Another grey Monday morning in Northern Ireland. Another week of tighter coronavirus restrictions. Infection rates are falling again so they are working but the worry is, once they are lifted, we will return to rising figures and soon be back to square one again. It’s frustrating and disheartening. We await a vaccine with bated breath but, for now, life cannot be as we want it to be. It’s hard to remain hopeful and positive on mornings like this.
I switch on the news and hear that police broke up a number of house parties in Belfast over the weekend. Fines were issued for violations of pandemic restrictions. It’s hard to fathom the thinking of such people who appear to have so little compassion for their fellow man. I’m not allowed to watch my kids play the sports they love but you can cram into a house with your mates and drink yourself into a stupor because you simply…don’t…care.
Do I care enough though? And I’m not talking coronavirus here.

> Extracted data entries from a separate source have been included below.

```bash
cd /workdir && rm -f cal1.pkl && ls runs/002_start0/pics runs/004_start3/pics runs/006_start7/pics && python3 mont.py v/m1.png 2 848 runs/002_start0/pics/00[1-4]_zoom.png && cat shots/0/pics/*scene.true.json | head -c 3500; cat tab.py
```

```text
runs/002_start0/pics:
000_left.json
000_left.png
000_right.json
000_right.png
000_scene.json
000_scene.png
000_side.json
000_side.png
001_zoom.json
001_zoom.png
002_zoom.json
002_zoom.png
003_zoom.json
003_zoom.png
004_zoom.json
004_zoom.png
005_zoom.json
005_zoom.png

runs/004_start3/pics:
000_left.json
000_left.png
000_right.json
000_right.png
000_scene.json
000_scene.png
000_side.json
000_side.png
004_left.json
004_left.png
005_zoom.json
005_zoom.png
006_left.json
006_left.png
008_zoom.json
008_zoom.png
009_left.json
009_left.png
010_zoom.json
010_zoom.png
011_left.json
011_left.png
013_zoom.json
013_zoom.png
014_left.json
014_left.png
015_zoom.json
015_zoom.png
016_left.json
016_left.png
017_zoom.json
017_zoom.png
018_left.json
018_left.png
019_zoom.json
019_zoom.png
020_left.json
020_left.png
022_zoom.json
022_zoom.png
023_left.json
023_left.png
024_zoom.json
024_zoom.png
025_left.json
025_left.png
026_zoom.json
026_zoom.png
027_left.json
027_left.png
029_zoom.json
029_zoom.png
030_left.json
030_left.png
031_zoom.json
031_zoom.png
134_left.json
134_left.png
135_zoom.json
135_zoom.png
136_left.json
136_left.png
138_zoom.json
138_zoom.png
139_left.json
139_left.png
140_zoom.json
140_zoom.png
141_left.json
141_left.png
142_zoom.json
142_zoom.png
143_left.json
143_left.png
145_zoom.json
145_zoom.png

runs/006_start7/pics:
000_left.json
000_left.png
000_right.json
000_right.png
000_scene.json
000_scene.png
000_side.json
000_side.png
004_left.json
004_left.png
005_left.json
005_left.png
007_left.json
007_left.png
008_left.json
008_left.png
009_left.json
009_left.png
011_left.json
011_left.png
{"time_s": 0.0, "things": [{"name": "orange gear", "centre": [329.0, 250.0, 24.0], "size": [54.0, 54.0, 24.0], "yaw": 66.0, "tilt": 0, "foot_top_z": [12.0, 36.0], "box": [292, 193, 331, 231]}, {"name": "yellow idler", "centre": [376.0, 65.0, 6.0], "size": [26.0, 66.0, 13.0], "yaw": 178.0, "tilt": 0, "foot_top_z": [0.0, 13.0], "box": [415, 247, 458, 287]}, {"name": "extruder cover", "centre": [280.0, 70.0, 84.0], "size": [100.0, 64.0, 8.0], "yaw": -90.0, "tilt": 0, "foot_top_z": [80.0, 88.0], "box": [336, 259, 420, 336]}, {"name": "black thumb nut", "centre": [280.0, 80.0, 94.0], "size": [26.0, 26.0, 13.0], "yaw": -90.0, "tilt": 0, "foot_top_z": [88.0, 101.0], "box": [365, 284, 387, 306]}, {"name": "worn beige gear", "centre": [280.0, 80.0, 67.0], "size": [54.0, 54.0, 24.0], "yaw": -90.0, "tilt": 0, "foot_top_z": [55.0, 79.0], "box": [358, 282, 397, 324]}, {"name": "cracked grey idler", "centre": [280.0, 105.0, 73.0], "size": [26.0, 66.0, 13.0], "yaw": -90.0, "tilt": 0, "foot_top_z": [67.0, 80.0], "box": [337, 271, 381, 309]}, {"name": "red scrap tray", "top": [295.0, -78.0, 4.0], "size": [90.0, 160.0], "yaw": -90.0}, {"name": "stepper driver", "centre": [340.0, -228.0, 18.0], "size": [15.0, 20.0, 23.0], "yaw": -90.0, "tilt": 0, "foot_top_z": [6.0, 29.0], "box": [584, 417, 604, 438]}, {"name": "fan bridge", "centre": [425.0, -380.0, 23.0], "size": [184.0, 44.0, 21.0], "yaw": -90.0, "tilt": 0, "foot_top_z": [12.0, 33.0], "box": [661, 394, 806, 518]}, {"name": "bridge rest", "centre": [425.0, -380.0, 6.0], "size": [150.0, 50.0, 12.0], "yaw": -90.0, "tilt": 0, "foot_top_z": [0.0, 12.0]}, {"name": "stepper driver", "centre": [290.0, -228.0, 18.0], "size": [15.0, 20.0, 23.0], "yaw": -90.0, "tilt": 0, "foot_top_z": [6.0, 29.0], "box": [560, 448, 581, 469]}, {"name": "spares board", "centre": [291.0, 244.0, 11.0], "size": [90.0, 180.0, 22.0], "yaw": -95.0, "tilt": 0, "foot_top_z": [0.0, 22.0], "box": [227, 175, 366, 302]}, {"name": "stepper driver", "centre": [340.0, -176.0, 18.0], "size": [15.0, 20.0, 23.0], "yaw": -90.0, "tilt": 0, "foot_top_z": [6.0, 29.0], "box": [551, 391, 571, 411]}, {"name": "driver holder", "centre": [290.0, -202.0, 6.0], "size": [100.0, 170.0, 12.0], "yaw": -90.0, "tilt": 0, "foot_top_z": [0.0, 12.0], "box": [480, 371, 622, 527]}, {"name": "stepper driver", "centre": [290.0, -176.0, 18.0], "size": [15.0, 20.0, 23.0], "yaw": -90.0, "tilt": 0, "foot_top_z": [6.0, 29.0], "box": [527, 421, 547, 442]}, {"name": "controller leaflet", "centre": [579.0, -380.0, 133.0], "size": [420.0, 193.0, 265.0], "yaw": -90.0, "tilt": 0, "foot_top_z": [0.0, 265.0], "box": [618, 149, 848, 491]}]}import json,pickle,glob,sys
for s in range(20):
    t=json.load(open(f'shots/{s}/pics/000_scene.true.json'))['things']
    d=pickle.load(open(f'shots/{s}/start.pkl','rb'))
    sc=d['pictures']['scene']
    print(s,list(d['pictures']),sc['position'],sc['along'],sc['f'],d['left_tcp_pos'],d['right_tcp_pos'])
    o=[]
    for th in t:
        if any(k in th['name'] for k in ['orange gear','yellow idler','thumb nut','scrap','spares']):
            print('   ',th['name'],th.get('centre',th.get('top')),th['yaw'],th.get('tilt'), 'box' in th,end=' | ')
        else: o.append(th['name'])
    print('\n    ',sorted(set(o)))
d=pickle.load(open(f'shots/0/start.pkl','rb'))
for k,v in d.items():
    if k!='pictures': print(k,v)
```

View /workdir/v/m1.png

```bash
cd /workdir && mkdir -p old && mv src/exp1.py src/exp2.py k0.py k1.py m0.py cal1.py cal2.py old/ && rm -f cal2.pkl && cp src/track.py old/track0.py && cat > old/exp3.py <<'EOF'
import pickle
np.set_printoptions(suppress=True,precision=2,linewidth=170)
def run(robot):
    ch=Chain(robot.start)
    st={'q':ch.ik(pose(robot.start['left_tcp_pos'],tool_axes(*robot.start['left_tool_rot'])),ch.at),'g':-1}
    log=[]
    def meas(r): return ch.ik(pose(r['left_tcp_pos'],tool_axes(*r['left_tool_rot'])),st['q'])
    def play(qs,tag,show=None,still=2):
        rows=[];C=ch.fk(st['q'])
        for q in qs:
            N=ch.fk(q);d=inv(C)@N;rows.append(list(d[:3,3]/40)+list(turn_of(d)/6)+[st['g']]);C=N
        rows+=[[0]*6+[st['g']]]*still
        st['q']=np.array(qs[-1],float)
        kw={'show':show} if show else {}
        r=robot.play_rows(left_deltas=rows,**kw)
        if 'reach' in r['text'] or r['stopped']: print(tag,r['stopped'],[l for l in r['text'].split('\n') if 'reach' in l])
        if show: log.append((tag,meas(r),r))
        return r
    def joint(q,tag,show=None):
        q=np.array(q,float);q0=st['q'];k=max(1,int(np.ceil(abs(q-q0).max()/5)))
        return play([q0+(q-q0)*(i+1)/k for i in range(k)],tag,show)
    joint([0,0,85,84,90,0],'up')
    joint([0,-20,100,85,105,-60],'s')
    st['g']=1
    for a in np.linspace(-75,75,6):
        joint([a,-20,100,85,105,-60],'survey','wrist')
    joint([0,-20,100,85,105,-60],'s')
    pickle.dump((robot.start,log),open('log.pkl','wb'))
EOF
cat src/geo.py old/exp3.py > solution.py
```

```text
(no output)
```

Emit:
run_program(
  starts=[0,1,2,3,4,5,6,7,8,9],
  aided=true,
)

Do I care enough about my loved ones or am I simply a hypocrite, ranting about the selfishness of others when, in reality, I’m no better than them. I look in the mirror and often don’t like what I see. Others disappoint me but am I focusing on them in order to avoid the stark, brutal truth – that I’m no better than them and, if anything, I’m worse for jumping on my soap box and preaching about it.
My most popular historic tweets continue to be about my struggles with my faith. My mistrust of other Christians and issues with the organised church. Again I’m criticising others and deflecting the spotlight from my own failings. I have an urge to read the Bible, to add more faith based books to my ‘to be read’ list. I worry about writing word counts, not exercising enough and on and on it goes. Maybe I’m looking in the wrong place and the problem is much closer to home.